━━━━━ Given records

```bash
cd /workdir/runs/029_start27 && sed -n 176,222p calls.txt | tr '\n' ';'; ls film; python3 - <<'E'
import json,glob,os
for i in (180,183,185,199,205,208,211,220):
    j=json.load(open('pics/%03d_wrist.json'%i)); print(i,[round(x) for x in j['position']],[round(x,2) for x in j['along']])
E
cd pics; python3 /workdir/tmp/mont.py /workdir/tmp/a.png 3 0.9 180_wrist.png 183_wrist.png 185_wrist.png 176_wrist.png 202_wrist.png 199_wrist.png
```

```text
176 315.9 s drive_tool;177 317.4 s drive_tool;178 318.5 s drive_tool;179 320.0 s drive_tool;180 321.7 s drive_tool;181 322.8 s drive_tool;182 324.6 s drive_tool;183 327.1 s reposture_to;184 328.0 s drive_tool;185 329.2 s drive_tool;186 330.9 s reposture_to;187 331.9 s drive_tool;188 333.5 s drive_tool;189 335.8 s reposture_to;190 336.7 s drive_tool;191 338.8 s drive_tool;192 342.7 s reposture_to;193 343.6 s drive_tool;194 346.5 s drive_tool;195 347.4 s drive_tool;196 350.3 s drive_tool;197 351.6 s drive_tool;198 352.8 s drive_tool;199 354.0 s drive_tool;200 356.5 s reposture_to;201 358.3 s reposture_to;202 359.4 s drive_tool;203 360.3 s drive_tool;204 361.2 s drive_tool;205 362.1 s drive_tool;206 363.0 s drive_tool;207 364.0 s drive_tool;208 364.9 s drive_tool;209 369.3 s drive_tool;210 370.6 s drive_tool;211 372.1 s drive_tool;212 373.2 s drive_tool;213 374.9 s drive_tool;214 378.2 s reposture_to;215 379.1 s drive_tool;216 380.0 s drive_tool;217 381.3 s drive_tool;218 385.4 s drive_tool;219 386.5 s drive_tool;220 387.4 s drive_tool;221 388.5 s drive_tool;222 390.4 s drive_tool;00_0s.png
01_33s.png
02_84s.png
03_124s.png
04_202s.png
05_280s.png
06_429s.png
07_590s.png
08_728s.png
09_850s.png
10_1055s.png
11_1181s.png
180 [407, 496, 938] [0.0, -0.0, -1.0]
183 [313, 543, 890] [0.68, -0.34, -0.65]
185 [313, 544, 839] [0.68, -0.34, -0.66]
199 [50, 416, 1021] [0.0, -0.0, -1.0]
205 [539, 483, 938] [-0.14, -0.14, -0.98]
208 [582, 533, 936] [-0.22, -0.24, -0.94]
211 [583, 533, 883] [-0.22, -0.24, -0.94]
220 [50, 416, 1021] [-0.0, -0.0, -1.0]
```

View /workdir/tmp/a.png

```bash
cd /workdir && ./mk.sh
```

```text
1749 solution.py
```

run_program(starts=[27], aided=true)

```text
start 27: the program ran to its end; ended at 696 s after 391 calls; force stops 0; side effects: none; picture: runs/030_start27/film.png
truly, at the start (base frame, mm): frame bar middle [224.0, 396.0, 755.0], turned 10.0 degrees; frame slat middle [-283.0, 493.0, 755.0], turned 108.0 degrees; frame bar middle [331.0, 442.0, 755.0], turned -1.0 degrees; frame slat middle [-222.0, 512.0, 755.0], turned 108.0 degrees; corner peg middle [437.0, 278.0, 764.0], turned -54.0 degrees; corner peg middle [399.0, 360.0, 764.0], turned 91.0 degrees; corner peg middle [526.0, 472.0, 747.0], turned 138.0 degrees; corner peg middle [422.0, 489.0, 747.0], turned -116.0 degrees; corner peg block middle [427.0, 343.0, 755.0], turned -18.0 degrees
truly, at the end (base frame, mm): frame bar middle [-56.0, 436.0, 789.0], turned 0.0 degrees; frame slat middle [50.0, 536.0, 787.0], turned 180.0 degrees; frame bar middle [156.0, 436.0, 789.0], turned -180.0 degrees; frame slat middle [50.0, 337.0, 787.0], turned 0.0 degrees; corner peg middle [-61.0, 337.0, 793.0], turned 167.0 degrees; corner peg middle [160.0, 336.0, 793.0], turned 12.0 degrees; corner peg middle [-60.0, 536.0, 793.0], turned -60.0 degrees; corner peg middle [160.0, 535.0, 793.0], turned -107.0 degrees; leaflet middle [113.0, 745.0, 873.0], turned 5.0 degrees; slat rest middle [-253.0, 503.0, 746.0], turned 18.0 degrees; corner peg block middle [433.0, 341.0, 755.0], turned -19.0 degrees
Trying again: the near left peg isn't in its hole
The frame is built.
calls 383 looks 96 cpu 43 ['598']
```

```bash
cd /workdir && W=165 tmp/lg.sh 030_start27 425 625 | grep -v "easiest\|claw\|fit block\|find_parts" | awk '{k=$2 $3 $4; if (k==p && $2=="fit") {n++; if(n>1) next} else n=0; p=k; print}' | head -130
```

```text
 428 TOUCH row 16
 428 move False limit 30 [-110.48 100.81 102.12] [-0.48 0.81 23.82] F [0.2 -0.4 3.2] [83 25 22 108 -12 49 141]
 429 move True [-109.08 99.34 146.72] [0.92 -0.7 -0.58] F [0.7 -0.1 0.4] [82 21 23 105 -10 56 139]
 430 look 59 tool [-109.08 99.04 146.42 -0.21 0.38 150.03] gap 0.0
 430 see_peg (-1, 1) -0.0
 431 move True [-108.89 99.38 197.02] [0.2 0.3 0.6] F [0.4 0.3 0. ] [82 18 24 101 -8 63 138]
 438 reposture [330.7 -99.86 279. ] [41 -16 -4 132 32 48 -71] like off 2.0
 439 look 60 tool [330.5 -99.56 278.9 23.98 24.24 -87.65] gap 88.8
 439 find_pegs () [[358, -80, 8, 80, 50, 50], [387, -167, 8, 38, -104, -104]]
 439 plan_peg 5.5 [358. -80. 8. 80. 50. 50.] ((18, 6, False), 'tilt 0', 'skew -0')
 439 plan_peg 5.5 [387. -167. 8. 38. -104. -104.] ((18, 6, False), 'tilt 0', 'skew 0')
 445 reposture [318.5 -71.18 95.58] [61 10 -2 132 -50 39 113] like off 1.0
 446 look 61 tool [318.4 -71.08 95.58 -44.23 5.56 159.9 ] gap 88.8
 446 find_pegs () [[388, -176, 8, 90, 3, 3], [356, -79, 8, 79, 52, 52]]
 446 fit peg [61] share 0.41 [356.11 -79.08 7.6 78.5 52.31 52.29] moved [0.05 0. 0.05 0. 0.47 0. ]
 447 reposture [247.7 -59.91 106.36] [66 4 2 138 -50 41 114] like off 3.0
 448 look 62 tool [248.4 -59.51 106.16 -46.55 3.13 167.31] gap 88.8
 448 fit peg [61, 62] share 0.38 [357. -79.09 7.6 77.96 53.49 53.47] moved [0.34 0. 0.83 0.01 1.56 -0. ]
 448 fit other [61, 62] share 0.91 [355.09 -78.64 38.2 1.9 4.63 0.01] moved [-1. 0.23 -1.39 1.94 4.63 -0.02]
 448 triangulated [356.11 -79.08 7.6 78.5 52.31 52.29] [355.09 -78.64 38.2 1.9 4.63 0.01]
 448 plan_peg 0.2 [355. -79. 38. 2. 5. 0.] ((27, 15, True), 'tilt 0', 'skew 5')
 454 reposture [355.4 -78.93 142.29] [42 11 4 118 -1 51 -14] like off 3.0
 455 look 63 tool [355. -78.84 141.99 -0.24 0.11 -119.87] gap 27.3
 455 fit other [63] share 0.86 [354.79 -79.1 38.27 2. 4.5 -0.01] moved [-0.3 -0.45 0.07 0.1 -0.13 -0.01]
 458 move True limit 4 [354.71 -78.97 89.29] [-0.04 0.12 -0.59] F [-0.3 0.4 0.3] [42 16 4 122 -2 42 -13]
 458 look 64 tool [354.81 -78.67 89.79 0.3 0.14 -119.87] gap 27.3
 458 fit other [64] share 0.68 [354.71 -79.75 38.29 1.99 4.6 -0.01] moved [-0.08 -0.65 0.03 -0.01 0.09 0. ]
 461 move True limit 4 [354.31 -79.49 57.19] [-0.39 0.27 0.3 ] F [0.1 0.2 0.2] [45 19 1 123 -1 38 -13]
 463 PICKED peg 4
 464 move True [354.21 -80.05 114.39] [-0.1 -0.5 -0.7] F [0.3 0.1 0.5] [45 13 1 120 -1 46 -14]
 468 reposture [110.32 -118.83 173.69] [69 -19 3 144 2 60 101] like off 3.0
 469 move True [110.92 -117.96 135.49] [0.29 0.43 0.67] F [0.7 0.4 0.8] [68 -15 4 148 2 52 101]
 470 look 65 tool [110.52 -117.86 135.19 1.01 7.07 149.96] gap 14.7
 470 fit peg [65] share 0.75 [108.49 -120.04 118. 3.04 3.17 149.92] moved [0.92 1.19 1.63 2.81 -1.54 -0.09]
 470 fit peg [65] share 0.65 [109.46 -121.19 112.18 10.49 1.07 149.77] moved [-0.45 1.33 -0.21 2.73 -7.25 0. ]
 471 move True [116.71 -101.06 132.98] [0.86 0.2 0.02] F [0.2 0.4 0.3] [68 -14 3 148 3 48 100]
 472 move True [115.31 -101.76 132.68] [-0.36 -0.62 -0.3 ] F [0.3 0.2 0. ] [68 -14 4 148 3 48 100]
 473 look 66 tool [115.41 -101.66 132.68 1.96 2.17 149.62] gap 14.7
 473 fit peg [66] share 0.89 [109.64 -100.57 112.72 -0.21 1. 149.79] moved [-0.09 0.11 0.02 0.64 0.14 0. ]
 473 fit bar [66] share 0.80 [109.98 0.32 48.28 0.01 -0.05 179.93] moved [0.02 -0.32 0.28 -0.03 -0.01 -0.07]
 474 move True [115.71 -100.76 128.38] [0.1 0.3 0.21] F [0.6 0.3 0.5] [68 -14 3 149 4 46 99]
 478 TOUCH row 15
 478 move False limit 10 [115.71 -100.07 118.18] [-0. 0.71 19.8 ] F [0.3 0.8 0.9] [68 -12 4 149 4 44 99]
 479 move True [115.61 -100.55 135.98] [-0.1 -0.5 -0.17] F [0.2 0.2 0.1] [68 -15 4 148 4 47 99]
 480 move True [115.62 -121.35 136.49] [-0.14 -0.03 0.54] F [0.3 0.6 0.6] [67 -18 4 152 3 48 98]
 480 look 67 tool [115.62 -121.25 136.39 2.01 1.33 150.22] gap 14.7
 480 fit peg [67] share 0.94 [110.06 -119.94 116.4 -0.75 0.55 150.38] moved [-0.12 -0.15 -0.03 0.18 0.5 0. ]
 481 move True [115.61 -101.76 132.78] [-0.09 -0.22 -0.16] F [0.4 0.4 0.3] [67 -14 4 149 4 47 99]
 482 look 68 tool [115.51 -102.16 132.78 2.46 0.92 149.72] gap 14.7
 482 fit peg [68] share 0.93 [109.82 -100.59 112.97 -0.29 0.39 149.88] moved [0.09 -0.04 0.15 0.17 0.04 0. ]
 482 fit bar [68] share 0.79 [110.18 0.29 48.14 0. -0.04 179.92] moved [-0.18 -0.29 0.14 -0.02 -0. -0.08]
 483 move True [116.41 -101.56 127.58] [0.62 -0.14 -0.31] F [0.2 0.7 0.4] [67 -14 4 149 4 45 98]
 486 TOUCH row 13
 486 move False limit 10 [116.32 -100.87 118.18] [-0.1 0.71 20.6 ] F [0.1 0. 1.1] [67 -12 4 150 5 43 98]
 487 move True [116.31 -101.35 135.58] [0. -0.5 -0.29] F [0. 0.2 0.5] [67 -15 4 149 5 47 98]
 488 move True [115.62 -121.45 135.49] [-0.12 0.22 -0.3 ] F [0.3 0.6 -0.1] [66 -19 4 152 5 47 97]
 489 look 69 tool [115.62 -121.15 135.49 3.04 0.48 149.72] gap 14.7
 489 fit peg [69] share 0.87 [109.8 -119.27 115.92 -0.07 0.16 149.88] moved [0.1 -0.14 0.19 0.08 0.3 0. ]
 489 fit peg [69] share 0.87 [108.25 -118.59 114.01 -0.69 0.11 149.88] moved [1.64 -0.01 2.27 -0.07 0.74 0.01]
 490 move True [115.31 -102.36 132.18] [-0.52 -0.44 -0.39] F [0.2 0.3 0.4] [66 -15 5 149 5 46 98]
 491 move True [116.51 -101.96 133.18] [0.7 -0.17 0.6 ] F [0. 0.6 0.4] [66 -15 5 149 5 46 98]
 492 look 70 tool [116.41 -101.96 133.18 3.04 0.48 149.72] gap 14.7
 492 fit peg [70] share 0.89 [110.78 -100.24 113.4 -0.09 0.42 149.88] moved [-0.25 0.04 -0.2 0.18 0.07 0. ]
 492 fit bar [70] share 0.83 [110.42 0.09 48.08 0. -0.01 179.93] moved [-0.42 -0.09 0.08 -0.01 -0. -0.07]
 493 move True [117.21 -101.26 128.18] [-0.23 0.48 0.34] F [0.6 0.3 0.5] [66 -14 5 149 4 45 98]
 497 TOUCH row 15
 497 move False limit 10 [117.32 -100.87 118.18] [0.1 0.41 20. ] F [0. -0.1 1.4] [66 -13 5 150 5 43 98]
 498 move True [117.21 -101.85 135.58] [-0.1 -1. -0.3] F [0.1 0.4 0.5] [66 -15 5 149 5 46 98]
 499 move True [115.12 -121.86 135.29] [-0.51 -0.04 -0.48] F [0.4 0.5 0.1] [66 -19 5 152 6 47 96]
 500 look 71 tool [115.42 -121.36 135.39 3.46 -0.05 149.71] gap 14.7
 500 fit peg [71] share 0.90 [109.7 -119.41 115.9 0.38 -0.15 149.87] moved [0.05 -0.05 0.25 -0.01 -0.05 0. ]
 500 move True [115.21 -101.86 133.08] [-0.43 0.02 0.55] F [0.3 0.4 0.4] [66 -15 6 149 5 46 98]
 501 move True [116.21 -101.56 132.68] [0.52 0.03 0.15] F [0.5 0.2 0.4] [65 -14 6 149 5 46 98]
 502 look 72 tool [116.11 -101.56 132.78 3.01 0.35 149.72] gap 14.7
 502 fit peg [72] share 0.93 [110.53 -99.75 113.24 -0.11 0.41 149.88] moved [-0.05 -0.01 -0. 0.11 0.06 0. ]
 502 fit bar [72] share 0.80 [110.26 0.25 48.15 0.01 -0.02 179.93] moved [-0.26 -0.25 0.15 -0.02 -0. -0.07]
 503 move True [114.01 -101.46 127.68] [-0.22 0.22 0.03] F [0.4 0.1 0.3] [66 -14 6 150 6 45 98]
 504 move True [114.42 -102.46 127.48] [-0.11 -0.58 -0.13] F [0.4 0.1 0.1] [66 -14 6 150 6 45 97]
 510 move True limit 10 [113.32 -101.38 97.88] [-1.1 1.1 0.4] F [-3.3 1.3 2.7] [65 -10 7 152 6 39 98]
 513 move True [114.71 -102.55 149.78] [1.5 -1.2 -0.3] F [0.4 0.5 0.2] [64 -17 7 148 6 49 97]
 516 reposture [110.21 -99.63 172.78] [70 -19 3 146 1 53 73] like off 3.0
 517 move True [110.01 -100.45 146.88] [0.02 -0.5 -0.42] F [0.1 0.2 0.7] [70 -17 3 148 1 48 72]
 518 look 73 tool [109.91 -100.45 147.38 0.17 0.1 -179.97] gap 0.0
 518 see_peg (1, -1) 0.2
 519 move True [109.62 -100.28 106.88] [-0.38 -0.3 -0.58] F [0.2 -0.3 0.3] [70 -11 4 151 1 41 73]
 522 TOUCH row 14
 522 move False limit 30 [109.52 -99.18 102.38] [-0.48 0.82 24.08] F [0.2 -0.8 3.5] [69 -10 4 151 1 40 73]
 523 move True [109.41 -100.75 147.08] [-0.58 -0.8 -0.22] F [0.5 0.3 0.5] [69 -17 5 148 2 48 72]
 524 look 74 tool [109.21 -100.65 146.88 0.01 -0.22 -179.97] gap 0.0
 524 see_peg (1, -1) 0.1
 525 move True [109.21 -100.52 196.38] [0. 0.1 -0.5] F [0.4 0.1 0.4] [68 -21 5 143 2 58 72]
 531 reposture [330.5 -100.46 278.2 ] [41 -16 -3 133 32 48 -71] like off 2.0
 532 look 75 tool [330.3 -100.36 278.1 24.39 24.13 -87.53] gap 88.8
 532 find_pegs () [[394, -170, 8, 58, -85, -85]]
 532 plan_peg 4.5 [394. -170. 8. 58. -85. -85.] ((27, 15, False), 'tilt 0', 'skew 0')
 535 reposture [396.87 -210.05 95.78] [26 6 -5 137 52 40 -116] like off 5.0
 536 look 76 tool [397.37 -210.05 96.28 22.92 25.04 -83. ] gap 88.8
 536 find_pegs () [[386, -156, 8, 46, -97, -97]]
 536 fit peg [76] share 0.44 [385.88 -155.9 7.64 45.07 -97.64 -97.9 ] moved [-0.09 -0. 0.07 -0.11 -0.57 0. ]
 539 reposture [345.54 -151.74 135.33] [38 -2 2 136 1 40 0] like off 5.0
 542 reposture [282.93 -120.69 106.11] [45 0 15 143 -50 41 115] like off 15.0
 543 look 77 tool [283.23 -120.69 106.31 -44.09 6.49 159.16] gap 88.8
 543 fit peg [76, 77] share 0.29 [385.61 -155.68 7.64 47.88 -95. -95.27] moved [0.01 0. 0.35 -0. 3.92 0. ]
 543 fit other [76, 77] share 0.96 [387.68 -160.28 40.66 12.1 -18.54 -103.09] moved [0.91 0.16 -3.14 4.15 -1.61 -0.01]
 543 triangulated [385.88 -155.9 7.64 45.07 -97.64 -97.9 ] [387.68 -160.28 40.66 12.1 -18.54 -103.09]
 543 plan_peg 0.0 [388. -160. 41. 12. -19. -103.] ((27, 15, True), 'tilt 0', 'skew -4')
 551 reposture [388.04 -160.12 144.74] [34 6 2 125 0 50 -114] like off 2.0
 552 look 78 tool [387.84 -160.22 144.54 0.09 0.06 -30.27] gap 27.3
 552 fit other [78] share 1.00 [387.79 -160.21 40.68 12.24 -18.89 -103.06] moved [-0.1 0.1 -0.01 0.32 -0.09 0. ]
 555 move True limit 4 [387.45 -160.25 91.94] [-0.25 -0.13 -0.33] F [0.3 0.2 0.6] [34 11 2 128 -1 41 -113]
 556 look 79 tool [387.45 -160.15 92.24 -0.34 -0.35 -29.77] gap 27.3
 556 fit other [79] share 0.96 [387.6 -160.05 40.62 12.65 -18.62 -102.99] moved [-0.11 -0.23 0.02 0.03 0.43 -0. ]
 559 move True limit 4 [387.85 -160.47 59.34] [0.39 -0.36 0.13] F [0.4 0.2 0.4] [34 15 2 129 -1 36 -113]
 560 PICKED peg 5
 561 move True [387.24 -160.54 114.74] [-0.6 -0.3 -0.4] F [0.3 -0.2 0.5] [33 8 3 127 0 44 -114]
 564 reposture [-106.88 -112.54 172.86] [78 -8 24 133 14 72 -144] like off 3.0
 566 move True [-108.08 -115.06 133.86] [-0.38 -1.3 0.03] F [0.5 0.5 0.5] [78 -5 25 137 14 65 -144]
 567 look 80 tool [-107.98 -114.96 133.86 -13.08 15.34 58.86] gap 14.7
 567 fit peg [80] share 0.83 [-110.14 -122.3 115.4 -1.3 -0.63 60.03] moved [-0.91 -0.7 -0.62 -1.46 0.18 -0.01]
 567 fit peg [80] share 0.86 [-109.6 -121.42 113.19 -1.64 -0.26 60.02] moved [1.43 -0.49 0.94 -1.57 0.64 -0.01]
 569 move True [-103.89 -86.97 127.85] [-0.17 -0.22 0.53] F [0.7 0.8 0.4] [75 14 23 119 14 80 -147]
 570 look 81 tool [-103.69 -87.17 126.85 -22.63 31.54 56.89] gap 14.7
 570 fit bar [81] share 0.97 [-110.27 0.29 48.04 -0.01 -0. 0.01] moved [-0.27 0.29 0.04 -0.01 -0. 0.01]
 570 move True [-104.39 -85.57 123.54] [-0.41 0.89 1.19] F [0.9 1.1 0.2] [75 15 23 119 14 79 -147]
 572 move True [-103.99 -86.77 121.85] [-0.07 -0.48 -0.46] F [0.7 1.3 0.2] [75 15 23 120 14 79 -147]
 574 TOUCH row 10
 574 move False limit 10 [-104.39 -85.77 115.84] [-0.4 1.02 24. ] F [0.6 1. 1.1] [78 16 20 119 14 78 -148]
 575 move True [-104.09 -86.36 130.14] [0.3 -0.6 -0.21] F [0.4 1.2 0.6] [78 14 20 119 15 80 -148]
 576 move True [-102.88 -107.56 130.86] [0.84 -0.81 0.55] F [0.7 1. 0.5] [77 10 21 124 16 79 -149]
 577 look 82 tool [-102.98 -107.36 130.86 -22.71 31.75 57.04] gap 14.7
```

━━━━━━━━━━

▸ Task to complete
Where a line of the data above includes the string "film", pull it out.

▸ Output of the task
cd /workdir/runs/029_start27 && sed -n 176,222p calls.txt | tr '\n' ';'; ls film; python3 - <<'E'
start 27: the program ran to its end; ended at 696 s after 391 calls; force stops 0; side effects: none; picture: runs/030_start27/film.png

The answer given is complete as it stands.